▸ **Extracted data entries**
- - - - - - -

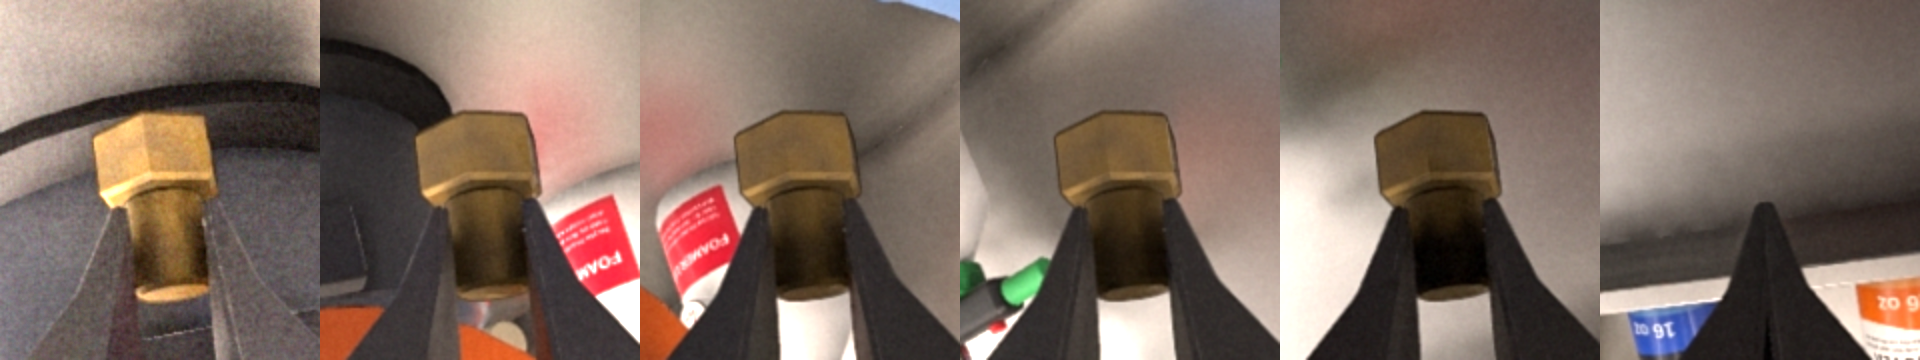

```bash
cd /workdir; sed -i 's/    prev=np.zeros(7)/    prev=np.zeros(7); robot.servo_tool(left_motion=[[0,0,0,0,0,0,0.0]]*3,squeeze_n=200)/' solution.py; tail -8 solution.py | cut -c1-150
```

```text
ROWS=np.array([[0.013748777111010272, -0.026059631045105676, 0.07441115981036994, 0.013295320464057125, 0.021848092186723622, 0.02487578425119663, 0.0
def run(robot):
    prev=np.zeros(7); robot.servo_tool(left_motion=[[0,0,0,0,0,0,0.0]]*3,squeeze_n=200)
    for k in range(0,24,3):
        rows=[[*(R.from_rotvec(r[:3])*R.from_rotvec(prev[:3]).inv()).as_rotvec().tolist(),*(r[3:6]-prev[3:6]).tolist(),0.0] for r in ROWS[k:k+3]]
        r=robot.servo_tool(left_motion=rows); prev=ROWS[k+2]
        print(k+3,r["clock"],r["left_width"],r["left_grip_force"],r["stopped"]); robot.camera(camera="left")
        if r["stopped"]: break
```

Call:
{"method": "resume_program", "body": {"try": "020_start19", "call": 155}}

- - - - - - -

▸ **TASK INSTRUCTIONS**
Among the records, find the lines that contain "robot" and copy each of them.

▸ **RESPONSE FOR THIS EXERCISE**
cd /workdir; sed -i 's/    prev=np.zeros(7)/    prev=np.zeros(7); robot.servo_tool(left_motion=[[0,0,0,0,0,0,0.0]]*3,squeeze_n=200)/' solution.py; tail -8 solution.py | cut -c1-150
def run(robot):
    prev=np.zeros(7); robot.servo_tool(left_motion=[[0,0,0,0,0,0,0.0]]*3,squeeze_n=200)
        r=robot.servo_tool(left_motion=rows); prev=ROWS[k+2]
        print(k+3,r["clock"],r["left_width"],r["left_grip_force"],r["stopped"]); robot.camera(camera="left")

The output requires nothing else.